This morning’s breakfast was a particularly good eye-opener, a nice change of pace from my standard fare (english muffin with peanut butter, yogurt with Grape Nuts, bowl of cereal). Today, I slipped a piece of cornbread from the pan in which I’d baked it yesterday. I cut the piece in half and toasted it for a few minutes under the broiler. The tiniest swipe of butter, a nice spread of some homemade Meyer lemon marmalade that a friend made. Peppered with occasional sips of reviving coffee, it was a delightful breakfast. One I’ll repeat as long as that pan of cornbread holds out.

I’d been looking at that bag of cornmeal on my kitchen cupboard for a couple of months now, the one I brought home from my October trip to Philadelphia. Visiting friends in nearby Chester County before hitting the city had included a quick trip to The Mill at Anselma, a historic site that has been grinding grains for over 250 years. I bought a bag of their cornmeal in the “dark roasted” style, intrigued by a product I’d never used before. The Pennsylvania-grown corn is milled, the grains toasted before packing. Even while I was stirring the batter, the distinctive nutty aroma of the cornmeal was easy to notice. Even more so when the pan of golden bread came from the oven, smelling as much like a hazelnut cake as a cornbread. I haven’t done much snooping for it around the Seattle area, so have no idea if dark roasted cornmeal is available from other sources. But the gift shop where I bought the cornmeal at the mill will mail products as well, ordered over the phone.

The recipe I used for inspiration in making the cornbread yesterday was from James Beard. His American Cookery book (this link’s to a newer paperback release, I have the old hardback version) is a favorite go-to reference for old-school Americana recipes and ideas. In that book he says “The finest corn bread I have ever eaten came from the recipe of the late Jeanne Owen, who was a brilliant cook and a stalwart disciple of the art of good living. Mrs. Owen often served it for cocktails in the form of small square sandwiches filled with bits of ham.”
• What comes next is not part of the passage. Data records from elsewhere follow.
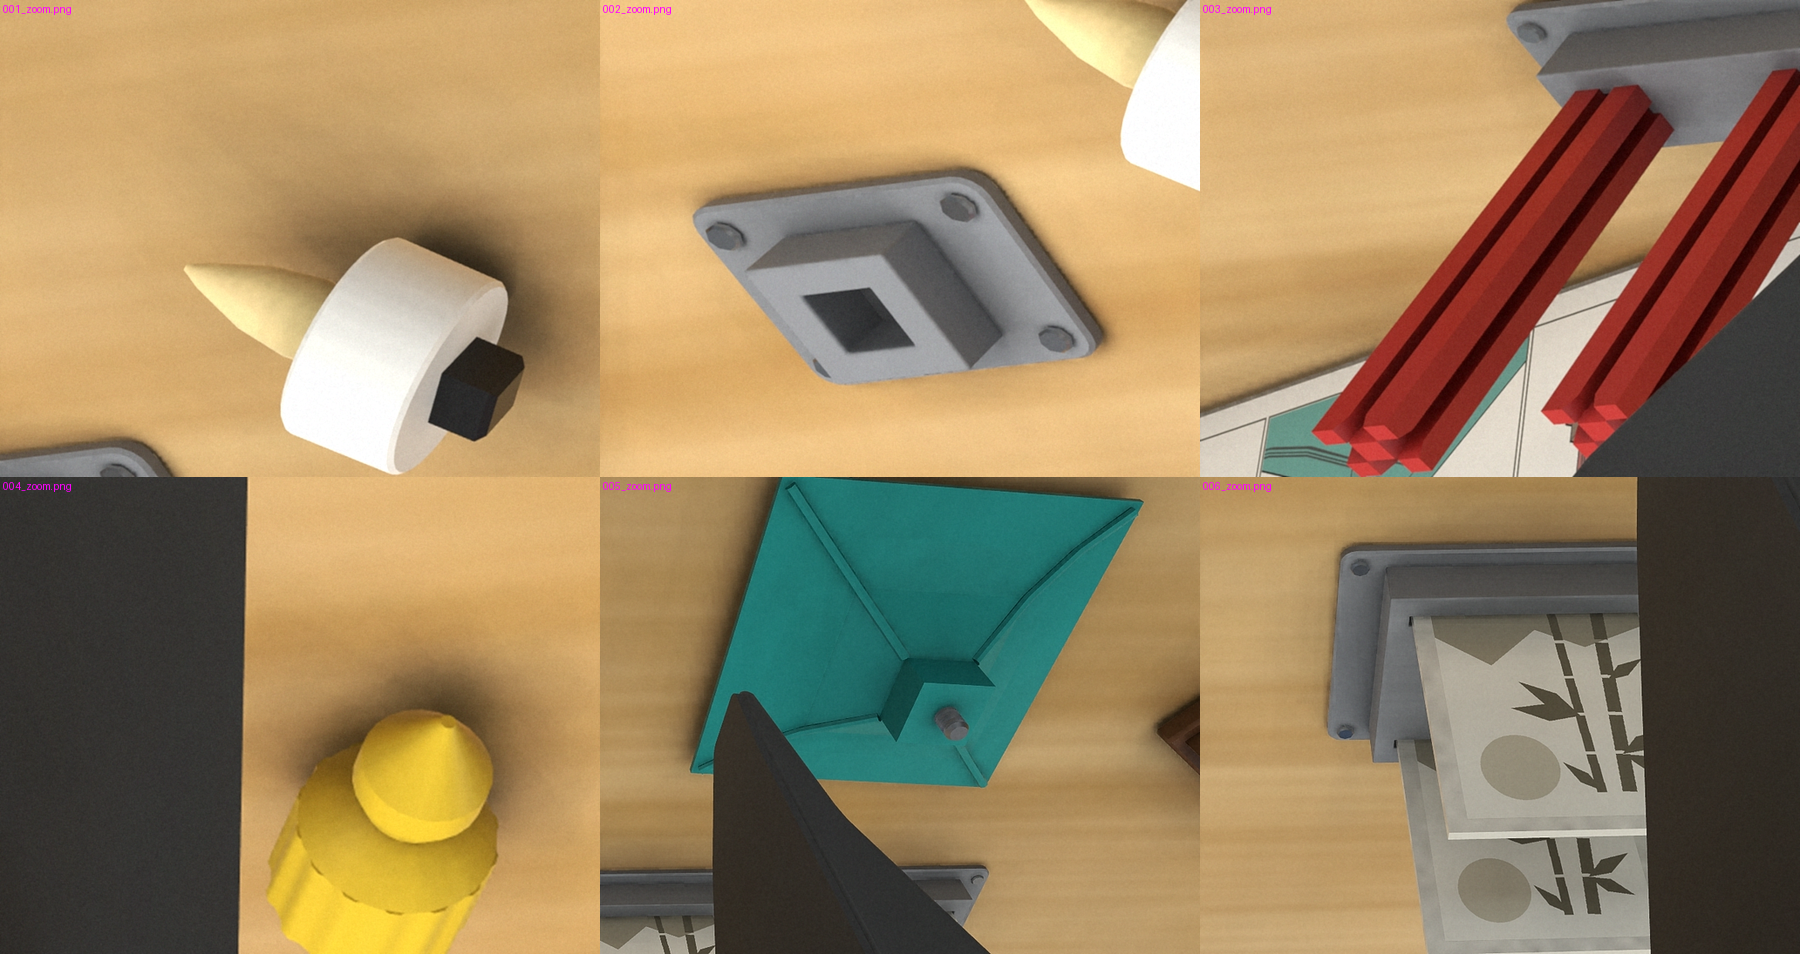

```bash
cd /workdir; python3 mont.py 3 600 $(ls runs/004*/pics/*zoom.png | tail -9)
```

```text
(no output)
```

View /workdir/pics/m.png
I had to make a few amendments. I’m not much of a baker, to the degree that it takes forever for me to go through a tin of baking powder. Until yesterday. Scattered across the bottom of the tin was only about half of what the recipe called for. I supplemented with baking soda, but know that it really needs a bit of acid to rev up (thus the buttermilk often called for in recipes with baking soda). No buttermilk in the fridge, so I added a couple doses of red wine vinegar to the milk. Not, perhaps, an ideal work-around, but it really did the job yesterday. I guess this recipe ended up being not only a study in how that dark roasted cornmeal tastes, but also one in ingredient replacement! You’ll see other notes about my alterations in the recipe below.

Jeanne Owen’s Corn Bread (from James Beard’s American Cookery)

1/2 cup sifted flour

1 1/2 cups yellow corn meal [I used the Anselma dark roasted corn meal]

1 teaspoon salt

1 teaspoon sugar

3 teaspoons baking powder [I used 1 1/2 tsp baking powder and 1 1/2 tsp baking soda]

3 eggs, well beaten

1 cup milk [I added about 1 tsp red wine vinegar as acidity needed for baking soda]

1/4 cup cream [I didn’t have any cream, used extra milk instead]

1/3 cup melted butter [I used 1/2 cup, to replace some of milkfat that would have been in cream]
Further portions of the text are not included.